Отсюда, от понятия «ташкентец», уже совсем было просто и естественно перекинуть мостик к Зощенко. Он чувствовал, как, вылезая из трясины и зыбкости, ступает на твердую почву разговора о войне и военной литературе.
— Когда человек сидит в Алма-Ате и в журнале выходит его повесть «Перед восходом солнца»... В разгар войны, в которой погибают миллионы жизней, во время блокады Ленинграда печатается гробокопательская вещь... Нужно было понять это и почувствовать, а не писать такую вещь в 43 году, во время Курской дуги...
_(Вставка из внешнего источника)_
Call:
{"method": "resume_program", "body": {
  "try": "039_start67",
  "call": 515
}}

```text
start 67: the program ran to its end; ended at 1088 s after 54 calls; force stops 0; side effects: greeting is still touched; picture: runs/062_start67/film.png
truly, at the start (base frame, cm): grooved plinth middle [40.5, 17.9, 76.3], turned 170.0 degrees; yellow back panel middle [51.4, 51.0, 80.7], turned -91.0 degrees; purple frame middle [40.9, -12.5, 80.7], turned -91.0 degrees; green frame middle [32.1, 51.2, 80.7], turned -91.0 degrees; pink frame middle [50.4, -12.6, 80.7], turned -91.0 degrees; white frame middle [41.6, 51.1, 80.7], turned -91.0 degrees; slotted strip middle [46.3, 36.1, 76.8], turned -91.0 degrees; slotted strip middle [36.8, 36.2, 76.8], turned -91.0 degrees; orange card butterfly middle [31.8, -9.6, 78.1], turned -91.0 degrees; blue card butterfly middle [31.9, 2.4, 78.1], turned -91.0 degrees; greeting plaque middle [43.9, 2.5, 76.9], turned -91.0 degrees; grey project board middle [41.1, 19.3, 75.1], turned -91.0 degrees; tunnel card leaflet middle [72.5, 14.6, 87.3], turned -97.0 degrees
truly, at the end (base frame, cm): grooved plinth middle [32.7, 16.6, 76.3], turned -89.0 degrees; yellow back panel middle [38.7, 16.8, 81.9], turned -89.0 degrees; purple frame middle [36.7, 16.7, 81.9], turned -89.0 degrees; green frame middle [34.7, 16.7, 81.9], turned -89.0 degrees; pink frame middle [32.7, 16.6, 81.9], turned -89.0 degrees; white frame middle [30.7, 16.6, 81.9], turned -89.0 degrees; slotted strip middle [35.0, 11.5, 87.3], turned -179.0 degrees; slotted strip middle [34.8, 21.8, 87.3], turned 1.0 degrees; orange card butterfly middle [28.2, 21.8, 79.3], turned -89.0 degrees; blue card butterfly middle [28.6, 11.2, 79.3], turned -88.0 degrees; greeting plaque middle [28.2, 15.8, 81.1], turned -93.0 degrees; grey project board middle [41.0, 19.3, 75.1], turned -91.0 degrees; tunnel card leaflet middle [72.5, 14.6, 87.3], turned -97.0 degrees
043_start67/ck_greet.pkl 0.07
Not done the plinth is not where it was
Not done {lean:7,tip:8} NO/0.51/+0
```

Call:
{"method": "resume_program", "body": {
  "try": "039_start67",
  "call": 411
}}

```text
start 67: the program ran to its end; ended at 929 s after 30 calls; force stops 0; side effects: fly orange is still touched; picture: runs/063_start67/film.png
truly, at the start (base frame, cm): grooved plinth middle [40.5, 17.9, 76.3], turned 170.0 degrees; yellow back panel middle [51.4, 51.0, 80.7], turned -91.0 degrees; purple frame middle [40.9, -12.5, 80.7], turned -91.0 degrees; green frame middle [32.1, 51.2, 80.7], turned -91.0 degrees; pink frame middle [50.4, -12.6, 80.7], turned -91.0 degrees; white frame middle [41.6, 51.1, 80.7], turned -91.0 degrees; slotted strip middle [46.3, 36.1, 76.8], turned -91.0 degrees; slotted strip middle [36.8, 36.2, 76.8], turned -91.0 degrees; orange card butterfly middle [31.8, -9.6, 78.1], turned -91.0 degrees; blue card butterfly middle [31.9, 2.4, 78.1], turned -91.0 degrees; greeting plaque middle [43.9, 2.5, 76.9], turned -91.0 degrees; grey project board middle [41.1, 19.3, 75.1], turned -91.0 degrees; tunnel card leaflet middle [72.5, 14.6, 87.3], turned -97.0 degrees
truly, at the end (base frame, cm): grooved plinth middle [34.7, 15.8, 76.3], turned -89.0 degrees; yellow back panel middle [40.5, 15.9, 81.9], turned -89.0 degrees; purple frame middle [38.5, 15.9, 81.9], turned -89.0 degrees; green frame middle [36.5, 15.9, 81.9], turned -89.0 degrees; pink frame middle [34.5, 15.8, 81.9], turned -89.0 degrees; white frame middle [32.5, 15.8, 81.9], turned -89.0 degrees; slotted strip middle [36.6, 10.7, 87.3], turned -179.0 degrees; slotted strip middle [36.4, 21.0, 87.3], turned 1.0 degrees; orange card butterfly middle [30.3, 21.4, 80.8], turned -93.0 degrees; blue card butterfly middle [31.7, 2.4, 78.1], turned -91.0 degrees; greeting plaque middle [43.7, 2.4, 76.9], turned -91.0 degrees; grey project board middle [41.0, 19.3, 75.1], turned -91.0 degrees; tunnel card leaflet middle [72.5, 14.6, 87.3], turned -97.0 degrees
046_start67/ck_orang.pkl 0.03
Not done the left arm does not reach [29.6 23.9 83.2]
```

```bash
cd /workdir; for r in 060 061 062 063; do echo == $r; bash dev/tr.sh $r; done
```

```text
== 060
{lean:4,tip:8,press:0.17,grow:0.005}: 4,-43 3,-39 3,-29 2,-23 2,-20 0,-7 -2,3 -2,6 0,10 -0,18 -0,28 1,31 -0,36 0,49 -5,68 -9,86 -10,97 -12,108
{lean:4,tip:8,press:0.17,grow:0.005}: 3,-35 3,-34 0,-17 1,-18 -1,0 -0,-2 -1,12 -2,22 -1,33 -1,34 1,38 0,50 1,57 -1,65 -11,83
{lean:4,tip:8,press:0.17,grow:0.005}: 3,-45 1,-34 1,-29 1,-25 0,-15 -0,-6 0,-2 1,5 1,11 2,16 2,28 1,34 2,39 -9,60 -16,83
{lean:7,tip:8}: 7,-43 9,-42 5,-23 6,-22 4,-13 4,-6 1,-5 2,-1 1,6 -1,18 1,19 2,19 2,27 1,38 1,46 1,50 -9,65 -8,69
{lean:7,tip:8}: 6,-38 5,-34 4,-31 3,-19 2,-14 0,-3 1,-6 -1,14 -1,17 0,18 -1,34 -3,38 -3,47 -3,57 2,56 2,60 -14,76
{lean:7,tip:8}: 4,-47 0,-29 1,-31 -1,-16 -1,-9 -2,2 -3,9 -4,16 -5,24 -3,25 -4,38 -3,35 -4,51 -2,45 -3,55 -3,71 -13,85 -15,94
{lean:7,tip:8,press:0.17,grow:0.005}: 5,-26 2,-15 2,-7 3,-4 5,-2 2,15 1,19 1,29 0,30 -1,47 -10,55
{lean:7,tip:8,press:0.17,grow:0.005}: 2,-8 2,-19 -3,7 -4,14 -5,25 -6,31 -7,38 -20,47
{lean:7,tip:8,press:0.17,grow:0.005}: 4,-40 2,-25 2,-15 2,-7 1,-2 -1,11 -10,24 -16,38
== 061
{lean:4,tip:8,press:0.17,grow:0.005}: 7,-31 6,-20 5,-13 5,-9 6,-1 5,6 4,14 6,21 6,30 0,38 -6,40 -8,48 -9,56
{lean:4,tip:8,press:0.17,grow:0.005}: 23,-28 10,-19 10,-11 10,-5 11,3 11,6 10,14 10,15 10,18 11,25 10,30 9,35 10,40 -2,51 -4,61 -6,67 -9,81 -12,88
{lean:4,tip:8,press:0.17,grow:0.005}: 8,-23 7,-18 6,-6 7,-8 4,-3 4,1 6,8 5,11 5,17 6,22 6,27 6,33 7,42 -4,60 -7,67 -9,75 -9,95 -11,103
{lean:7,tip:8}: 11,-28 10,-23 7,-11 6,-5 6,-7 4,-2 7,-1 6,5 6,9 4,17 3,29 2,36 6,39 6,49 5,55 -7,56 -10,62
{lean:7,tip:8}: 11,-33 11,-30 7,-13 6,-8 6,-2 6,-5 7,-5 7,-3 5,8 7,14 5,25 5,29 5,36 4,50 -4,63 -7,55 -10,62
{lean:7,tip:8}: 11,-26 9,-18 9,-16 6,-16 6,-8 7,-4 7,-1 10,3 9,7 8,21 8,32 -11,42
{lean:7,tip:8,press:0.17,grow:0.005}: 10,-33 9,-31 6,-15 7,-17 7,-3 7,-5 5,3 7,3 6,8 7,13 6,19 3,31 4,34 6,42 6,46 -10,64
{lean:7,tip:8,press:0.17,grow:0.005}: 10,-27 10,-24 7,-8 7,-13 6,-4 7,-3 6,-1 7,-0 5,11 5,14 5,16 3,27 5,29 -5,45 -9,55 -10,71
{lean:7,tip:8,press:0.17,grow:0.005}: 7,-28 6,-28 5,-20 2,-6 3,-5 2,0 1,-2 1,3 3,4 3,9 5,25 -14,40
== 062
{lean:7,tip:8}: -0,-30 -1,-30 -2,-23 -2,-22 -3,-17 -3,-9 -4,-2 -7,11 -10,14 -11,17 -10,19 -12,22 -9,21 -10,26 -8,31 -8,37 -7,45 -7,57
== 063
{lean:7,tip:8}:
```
Никто не требует от человека выходить на трибуну и бить себя в грудь, кричать — я подонок, — но ты пойми глубину своей вины, и что, может, самые резкие слова, адресованные тебе, еще недостаточны... Он тут говорил, как будто его убивали и убьют, невесть что с ним произойдет, а я могу напомнить, что через одиннадцать месяцев после того, как его критиковали резко в партийном решении, я помню это очень хорошо, я был тогда редактором «Нового мира», через одиннадцать месяцев поверили Зощенко, через одиннадцать месяцев были напечатаны его «Партизанские рассказы» в крупнейшем журнале страхи... Так это или не так?